A rural Minnesota vet is set to raise at least $1.5 million from the Animal Humane Society (AHS) after the state Court of Appeals upheld a county jury’s decision from Martin.
This could be the end of a case that began over four years ago when Dr Shirley Kittleson received a call from the society asking her to care for more than 70 miniature ponies that were being removed from a breeder who mistreated them.
Kittleson took the ponies to his horse farm outside Sherburn, Minnesota, gave them medical treatment and sent a bill for $43,000, including $25 a day for boarding each of the six dozen cubs horses. The Humane Society thought it was too much and refused to pay.

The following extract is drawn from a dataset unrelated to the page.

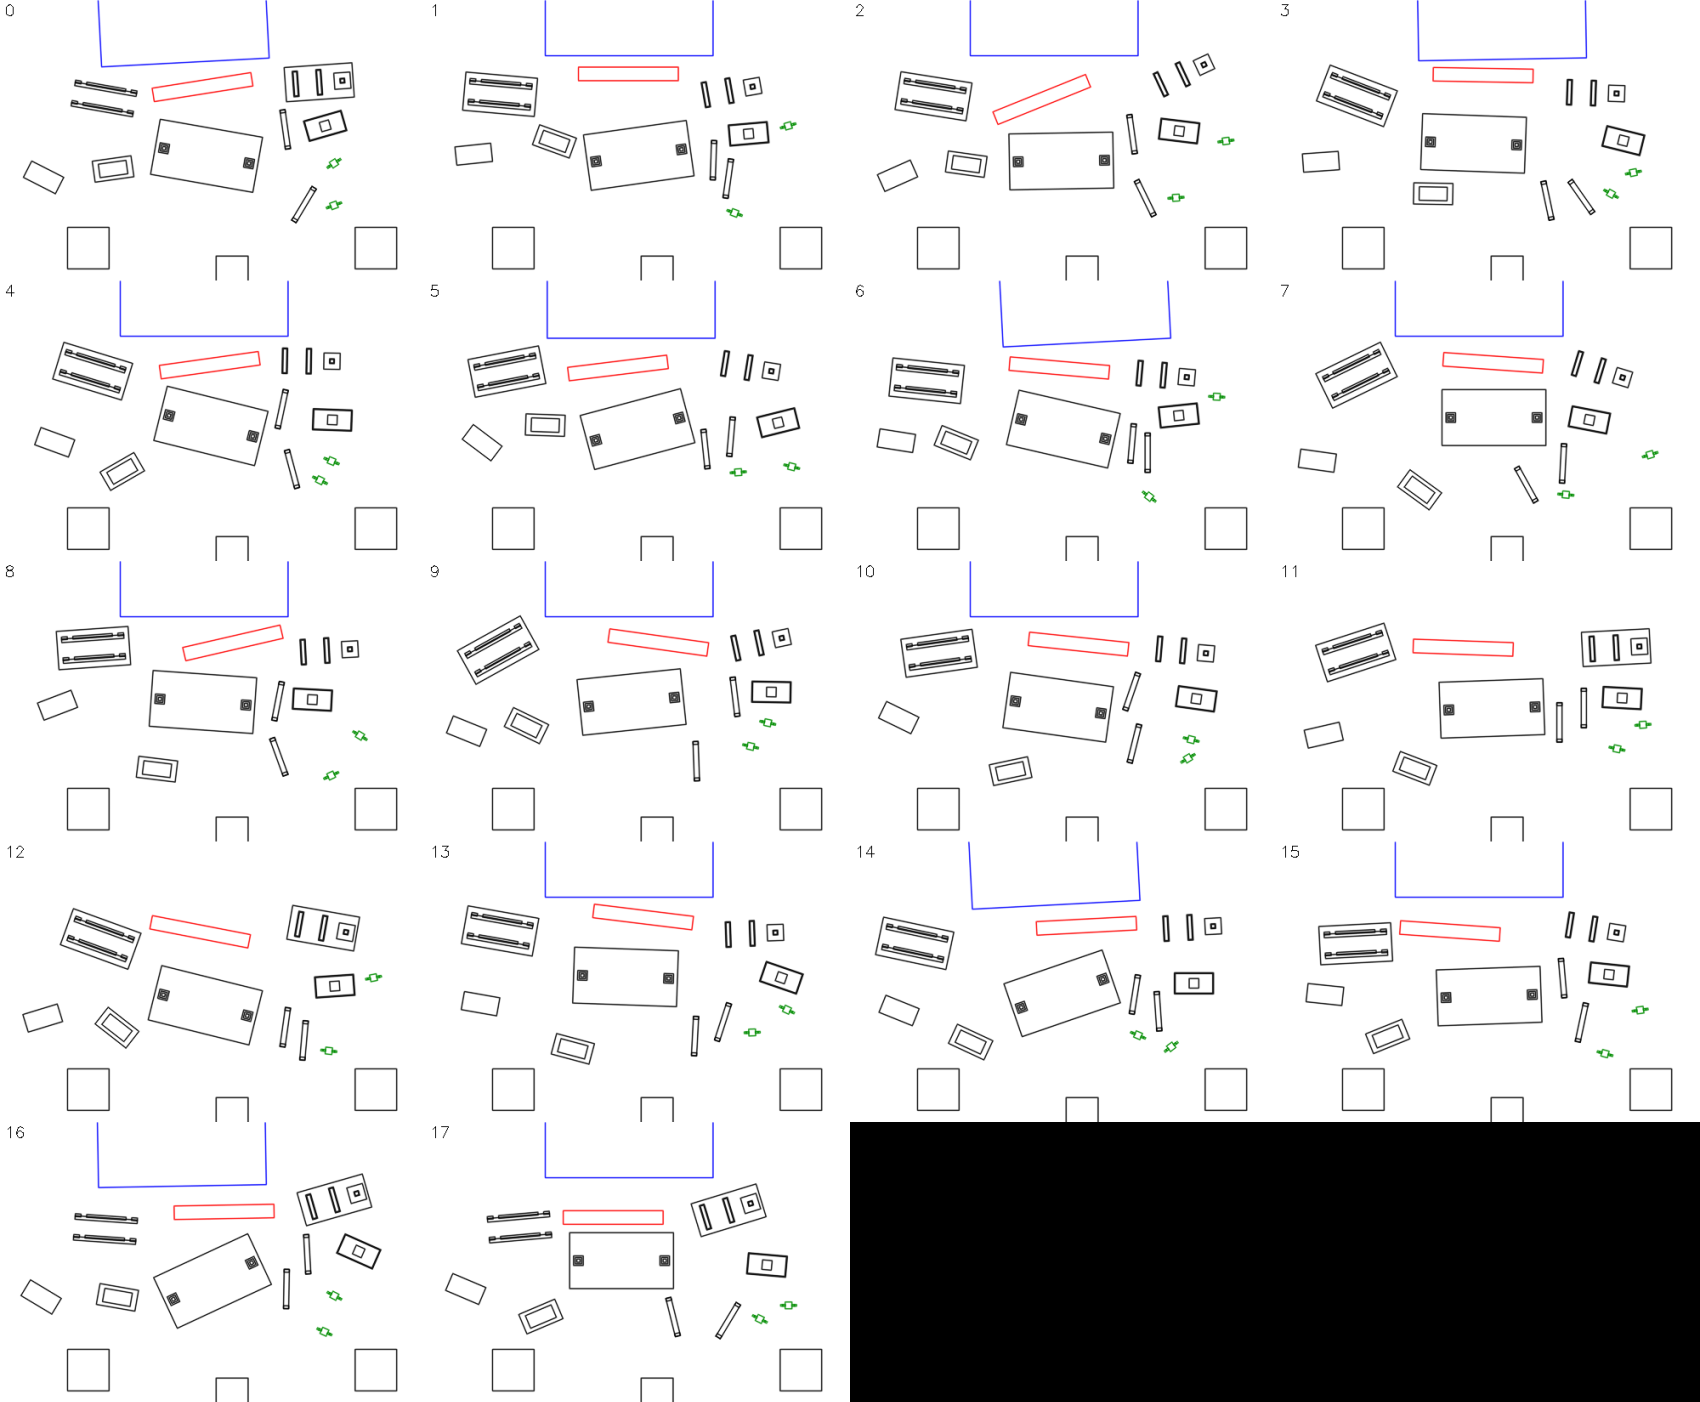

This sparked a long legal battle, with Kittleson continuing to send out a bill every month. When the jury finally agreed that the vet should be paid her normal rate for care, the original debt had multiplied to seven figures.
The Humane Society appealed, resulting in the decision issued late last month. Interestingly, the price now totals more than $2 million, according to Mankato’s attorney, Cory Genelin, who represented Kittleson.
Kittleson said she was relieved the case was coming to an end. She said she was optimistic about the win and just carried on with her usual routine as the case unfolded in court.
“Hopefully it’s finally over,” Kittleson said, adding that the Humane Society “could have saved a lot of money if they had just paid the bill.”
The ponies are no longer with her, Kittleson said. She took them to a horse sale in New Orleans last fall and turned them all over to new owners, including about six foals born while Kittleson owned the herd.
“So I think they all have happy homes now,” she said.
In a statement, the Humane Society said it was “deeply disappointed” with the decision.
“Unfortunately, the 72 horses became pawns in this case, which ultimately sought a large and unreasonable payment from a respected non-profit organization dedicated to helping animals,” the company said.
“AHS has strong working relationships with veterinary, animal welfare and law enforcement partners across the state. We know that our humanitarian workers have acted in good faith, both in assisting law enforcement the order to withdraw the horses and in their dealings with Kittleson.”
The company said it would appeal the decision to the Minnesota Supreme Court. But based on his decades of experience, Genelin said he doubted the High Court would agree to hear the case.
The Court of Appeals decision is pretty straight forward, he said, “and the Minnesota Supreme Court usually only takes up a case if something unexpected happens. So I think we’re on the not to do it.”
Kittleson doesn’t have big plans for the money, but said there are a few things his practice could use.
“We could modernize the building a bit and get some new equipment,” she said. “We were scared to make a list until it actually happened.”